Under the Convention, which commits States parties to realize the full spectrum of children's political, civil, social, economic and cultural rights, virtually every government in the world recognizes the right of all children to the highest attainable standard of health, to facilities for the treatment of illness and for the rehabilitation of health - specifically including the right to good nutrition and its three vital components: food, health and care.

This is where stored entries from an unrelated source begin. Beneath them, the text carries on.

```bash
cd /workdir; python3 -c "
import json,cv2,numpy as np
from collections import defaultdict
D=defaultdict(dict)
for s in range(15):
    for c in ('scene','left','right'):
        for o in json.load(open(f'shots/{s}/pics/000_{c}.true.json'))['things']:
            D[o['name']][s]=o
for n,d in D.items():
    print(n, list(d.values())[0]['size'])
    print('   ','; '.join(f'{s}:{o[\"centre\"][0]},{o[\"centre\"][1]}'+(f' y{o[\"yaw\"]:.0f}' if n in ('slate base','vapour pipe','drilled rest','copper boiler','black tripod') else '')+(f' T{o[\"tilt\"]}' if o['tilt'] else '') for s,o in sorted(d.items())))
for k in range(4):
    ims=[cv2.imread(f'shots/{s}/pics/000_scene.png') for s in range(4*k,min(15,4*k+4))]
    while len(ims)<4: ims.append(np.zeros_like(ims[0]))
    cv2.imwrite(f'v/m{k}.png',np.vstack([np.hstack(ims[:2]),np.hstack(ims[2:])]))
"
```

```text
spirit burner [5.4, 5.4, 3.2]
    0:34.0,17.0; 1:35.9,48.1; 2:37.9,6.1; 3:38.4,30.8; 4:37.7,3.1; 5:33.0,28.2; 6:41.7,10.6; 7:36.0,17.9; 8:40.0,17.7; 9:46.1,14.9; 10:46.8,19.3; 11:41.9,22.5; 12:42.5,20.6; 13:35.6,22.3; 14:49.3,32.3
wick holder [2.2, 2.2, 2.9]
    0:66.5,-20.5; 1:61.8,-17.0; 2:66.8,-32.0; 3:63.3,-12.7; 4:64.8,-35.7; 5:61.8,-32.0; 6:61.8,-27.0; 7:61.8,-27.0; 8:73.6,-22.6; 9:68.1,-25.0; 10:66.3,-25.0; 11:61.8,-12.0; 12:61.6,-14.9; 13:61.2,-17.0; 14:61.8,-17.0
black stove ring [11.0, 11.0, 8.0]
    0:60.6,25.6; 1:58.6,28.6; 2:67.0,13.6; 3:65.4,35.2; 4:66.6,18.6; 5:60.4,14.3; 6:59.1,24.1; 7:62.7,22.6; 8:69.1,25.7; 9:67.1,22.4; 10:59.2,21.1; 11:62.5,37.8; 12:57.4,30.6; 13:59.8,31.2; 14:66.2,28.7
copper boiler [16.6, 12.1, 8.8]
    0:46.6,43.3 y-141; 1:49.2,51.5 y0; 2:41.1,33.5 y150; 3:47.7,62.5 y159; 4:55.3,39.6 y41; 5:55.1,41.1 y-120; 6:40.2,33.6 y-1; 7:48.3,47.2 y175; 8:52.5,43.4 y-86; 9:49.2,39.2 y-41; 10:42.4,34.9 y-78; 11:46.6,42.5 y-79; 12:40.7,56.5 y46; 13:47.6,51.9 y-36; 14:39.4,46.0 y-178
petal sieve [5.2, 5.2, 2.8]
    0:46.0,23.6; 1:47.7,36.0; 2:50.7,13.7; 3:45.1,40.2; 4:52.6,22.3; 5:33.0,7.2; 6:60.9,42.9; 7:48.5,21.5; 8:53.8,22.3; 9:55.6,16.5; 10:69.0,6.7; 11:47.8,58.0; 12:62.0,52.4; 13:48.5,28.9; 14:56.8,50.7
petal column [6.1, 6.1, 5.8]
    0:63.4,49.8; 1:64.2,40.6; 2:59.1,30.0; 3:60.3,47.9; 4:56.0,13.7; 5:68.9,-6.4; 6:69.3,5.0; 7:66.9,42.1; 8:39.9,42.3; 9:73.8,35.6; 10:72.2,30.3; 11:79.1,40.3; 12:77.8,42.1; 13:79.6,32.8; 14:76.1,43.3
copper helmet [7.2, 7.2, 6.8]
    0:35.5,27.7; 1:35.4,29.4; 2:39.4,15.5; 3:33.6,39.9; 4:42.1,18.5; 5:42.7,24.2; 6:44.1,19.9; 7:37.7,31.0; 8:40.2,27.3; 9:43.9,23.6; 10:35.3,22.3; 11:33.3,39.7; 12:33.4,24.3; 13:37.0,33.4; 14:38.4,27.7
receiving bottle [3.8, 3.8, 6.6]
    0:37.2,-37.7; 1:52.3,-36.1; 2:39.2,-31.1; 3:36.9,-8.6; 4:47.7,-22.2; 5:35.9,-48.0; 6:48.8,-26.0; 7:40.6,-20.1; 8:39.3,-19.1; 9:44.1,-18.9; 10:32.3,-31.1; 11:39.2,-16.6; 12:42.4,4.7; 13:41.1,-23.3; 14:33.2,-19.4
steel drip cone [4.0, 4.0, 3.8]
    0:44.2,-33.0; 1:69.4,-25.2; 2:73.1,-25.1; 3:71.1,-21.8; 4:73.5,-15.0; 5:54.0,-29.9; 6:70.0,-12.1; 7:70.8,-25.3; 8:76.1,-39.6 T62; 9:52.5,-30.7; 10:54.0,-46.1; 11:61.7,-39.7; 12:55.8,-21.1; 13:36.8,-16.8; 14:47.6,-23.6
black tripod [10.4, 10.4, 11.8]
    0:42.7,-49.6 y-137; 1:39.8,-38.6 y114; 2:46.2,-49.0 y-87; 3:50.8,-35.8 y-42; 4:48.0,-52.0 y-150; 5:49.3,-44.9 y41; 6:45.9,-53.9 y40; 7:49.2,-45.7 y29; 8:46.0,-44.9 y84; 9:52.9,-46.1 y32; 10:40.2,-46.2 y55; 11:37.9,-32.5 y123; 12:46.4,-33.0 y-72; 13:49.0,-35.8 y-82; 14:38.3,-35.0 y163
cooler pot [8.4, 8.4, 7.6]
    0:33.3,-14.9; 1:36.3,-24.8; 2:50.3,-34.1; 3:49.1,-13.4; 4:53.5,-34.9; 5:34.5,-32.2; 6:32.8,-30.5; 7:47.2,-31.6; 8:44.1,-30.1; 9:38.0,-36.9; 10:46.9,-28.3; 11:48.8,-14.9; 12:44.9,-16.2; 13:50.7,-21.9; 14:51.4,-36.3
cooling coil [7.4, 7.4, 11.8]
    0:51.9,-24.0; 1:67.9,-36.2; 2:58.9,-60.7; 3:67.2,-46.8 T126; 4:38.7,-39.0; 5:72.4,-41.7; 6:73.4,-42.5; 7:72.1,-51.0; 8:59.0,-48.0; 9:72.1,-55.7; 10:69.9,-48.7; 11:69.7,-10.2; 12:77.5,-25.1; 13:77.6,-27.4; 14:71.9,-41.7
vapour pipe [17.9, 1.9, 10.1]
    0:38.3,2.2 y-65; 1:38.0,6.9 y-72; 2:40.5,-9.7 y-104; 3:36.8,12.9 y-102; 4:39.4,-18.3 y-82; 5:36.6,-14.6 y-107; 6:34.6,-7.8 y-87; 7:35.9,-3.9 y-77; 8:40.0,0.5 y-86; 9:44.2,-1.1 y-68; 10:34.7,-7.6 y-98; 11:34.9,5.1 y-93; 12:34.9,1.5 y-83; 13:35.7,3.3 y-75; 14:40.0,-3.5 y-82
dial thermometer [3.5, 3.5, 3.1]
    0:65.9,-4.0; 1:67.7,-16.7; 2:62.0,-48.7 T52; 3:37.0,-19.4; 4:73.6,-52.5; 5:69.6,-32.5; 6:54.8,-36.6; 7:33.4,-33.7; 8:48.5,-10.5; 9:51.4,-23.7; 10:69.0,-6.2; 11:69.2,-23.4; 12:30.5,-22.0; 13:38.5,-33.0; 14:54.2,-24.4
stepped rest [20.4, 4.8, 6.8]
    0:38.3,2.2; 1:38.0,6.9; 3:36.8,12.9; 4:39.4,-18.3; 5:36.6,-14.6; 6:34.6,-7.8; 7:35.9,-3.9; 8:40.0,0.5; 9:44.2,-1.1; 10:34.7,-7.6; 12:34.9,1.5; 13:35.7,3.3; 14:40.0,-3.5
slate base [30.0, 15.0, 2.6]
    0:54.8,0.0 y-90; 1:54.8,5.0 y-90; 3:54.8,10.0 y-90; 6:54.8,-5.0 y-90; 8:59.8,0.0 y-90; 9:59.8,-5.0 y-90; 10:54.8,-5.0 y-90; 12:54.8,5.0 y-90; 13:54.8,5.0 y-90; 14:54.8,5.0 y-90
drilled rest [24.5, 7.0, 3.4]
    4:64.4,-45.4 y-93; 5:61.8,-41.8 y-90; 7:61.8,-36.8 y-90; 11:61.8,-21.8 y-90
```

Under the Convention's pre-eminent guiding principle, good child nutrition is a right because it is in the "best interests of the child."
Article 24 of the Convention specifies that States parties must take "appropriate measures" to reduce infant and child mortality, and to combat disease and malnutrition through the use of readily available technology and through the provision of adequate, nutritious foods and safe drinking water.
The world is obligated to ease child malnutrition on the basis of international law, scientific knowledge, practical experience and basic morality.
The ravages caused by malnutrition on individuals, families and societies are preventable. The measures needed to reduce and end it are becoming increasingly well understood. And the gains for humanity from doing so - in greater creativity, energy, productivity, well-being and happiness - are immeasurable.